The Constitution of the MAA set an initiation fee of two dollars, and the annual dues were set at three dollars.  Members who joined before April 1, 1916, were designated as Charter Members and had their initiation fees waived.  There were 1045 charter members of the MAA, twenty-eight of whom were from Western Pennsylvania or West Virginia.  Two of the twenty-eight were women.  Carnegie Institute of Technology was the only institutional charter member from this future section.

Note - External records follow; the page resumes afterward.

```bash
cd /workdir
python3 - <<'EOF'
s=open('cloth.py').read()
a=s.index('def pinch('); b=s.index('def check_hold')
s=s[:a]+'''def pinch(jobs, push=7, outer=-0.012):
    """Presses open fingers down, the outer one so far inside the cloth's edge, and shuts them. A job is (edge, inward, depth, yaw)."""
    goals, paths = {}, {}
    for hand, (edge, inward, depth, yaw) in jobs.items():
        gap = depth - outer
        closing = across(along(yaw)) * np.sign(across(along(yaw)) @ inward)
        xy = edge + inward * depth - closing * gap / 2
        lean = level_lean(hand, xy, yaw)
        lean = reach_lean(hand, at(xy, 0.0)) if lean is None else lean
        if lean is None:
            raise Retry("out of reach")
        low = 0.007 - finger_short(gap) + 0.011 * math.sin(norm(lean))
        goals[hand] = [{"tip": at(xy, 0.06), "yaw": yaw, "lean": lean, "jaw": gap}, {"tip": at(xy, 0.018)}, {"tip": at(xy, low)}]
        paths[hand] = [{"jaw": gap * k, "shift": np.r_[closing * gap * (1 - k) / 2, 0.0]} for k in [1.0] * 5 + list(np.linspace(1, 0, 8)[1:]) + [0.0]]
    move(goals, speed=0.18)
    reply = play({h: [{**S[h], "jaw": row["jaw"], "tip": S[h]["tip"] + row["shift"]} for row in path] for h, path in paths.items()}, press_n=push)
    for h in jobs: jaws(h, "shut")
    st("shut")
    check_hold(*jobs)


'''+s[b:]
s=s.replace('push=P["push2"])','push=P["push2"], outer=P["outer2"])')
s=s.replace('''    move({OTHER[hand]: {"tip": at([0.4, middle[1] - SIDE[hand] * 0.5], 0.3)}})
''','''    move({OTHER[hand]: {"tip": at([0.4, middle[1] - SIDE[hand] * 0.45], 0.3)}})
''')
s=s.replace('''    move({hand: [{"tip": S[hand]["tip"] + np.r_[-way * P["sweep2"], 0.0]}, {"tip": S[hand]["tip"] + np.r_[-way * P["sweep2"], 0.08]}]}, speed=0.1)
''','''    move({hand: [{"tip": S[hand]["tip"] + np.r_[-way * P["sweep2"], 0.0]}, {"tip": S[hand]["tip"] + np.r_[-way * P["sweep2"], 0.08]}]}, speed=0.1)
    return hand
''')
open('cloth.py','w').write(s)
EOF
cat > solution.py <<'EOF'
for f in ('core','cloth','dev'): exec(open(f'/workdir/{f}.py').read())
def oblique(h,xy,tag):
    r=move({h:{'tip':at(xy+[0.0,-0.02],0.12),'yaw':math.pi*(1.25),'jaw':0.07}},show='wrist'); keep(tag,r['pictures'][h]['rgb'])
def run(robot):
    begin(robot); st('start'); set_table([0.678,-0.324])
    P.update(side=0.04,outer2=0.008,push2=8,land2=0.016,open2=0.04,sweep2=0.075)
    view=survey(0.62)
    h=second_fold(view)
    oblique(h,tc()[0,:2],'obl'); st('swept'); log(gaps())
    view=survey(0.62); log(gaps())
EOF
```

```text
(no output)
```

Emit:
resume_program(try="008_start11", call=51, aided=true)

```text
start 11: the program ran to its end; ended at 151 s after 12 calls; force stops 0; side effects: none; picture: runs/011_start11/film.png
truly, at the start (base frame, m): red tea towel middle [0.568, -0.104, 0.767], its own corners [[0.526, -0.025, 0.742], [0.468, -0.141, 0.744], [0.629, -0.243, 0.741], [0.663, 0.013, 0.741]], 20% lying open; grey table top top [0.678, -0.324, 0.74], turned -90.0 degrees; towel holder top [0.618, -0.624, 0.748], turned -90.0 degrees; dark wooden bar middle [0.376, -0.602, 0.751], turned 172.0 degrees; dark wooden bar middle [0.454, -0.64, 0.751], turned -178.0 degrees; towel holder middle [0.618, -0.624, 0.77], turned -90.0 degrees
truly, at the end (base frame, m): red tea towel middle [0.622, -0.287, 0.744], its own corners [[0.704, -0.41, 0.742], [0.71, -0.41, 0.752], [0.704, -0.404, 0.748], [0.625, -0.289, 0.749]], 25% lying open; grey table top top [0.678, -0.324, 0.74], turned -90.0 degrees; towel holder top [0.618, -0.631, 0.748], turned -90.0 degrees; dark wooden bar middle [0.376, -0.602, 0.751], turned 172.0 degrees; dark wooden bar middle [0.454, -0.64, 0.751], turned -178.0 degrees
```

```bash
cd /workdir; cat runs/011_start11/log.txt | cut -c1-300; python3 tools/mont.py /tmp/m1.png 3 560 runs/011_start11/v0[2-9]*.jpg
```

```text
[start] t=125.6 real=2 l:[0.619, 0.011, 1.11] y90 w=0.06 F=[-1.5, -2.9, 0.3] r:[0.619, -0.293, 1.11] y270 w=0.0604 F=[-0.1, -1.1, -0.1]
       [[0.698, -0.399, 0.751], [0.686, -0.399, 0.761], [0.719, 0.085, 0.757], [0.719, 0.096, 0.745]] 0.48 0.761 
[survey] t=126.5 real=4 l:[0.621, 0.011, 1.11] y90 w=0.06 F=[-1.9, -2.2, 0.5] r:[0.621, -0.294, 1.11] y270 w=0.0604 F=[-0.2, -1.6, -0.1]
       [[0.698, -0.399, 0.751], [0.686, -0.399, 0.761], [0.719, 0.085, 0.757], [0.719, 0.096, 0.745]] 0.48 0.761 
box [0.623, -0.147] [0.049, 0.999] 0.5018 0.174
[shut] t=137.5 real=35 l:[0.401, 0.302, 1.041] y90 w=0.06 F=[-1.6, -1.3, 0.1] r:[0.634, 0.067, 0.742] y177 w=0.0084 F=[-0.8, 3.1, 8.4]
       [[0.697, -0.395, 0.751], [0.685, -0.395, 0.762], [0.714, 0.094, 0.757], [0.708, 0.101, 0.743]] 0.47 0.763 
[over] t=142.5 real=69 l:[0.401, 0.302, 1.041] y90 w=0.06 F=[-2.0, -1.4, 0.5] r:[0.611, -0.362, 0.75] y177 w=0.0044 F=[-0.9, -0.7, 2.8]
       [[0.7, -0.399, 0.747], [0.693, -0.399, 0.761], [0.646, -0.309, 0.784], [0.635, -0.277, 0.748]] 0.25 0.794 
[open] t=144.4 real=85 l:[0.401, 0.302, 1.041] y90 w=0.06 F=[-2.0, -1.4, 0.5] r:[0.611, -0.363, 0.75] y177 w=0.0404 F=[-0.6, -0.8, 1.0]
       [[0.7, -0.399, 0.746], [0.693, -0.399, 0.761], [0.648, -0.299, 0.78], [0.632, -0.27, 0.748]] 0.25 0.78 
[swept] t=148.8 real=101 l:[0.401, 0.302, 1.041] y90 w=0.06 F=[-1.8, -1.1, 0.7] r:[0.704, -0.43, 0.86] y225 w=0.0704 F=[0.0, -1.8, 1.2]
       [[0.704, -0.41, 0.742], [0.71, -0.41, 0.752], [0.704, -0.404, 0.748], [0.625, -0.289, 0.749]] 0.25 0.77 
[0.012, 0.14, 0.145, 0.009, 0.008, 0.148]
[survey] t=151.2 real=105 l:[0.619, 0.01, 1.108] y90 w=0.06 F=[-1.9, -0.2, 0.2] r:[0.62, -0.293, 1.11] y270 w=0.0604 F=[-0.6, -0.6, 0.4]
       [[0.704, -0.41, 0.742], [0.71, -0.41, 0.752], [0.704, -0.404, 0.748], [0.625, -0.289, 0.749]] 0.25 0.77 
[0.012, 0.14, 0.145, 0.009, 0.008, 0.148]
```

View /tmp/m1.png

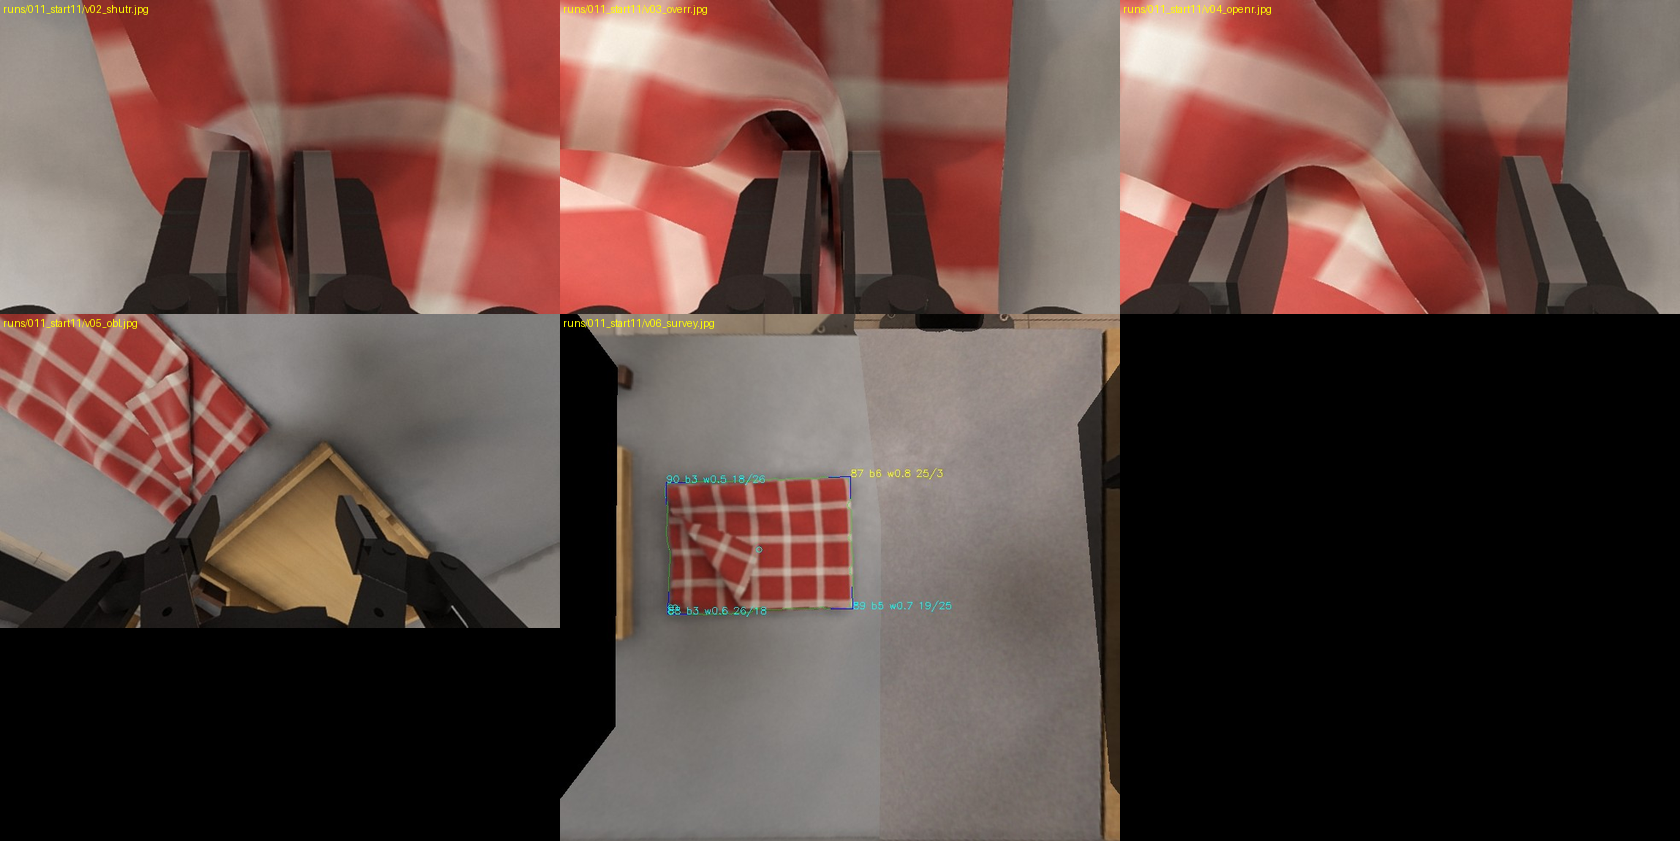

List of MAA Charter Members from Western Pennsylvania and West Virginia

                         

Prehistory of the Allegheny Mountain Section

The founding of the Philadelphia Section (now the EPADEL Section) is part of the story of the Allegheny Mountain Section.  By 1925, the MAA had sixteen sections ranging from the Southeastern Section to the Southern California Section.  However, there were no sections to the north and east of the Maryland-Virginia-District of Columbia Section (now MD-DC-VA), which was founded in 1916.  Albert A. Bennett of Lehigh University noted that MAA officers Slaught and Cairns were “concerned about the ‘seeming apathy or lethargy’ … of the mathematicians in the Atlantic States,” and they encouraged him to consider the creation of a new section.  [May, p. 95]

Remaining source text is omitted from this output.